From Hawaii, he moved on to Tasmania in 1954, in order to exploit the ionospheric transparency associated with the south magnetic pole. While radio astronomers in the rest of the world were exploiting the newly emerging microwave technology to move to shorter and shorter wavelengths, Grote, characteristically departing from conventional ``wisdom," concentrated on the extremely long wavelengths. Working with Bill Ellis at the University of Tasmania, Reber designed and built a series of arrays to study Galactic radio emission and absorption at wavelengths of a few hundred meters. Following several years spent at the CSIRO Ionospheric Prediction Service, Grote moved from Hobart to Bothwell, in central Tasmania, where he designed and built an energy efficient home and where he lived for many years and made good friends.
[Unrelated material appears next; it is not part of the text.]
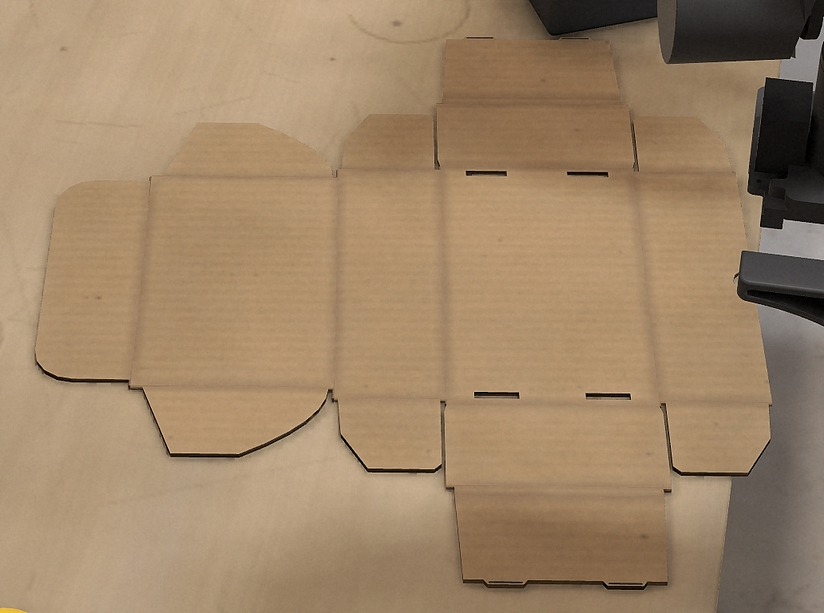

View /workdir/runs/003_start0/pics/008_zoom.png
With the growing importance after WWII of the contributions being made throughout the world by radio astronomy, Reber's pioneering studies ultimately became widely recognized. In 1961 he received the Cresson Prize from the Franklin Institute and in 1962, an honorary Doctor of Science degree from Ohio State University. He also received the AAS Russell Lecture Prize and the Bruce Medal of the Astronomical Society of the Pacific. Throughout his life, he had a strong interest in political and social issues. Writing to the Director of the NSF and the President of the NAS, he argued against big science and to reduce funding for large radio telescopes such as the VLA. Throughout his career, he questioned the ``big-bang" universe and authored a widely distributed paper on ``The Endless Boundless Universe." He was greatly concerned about the consequences of world population growth and preserving our natural resources, particularly the overuse of fossil fuels, which motivated his research on electric cars and consideration of increased use of sailing ships. He had no tolerance for scientific or other activities that did not meet his high standards but he was generous in giving recognition and praise to those whose work he admired. A college era friend recently described Grote as ``nervously energetic, enthusiastic, with a keen mind that went everywhere, an ever present, lively, sardonic, iconoclastic sense of humor, and strong opinions."

In addition to his pioneering work in radio astronomy, Reber also pursued and published research in a variety of fields ranging from radio circuitry and ionospheric physics to studies of cosmic rays, the atmosphere, archaeology and the growth of beans. He held a number of patents, including one for a radio sextant to ``shoot the sun" on cloudy days. Throughout most of his career, he worked as an amateur relying on his deep curiosity along with his imagination and skills as an electronics engineer combined with his persistent, forceful personality, and stubborn disregard for conventional opinion. At various times, he held guest appointments at the National Radio Astronomy Observatory, Ohio State University, the Australian Commonwealth Scientific and Industrial Research Organization and, starting in 1951, he also received generous support from the Research Corporation in New York. However, he valued his independence and was skeptical of the strings that would be attached to any institutional support. He was scornful of establishment science, with its ``self appointed pontiffs," but his achievements were ultimately widely recognized by professional astronomers. Reber's extraordinary achievements as an amateur were probably unique in 20th century science.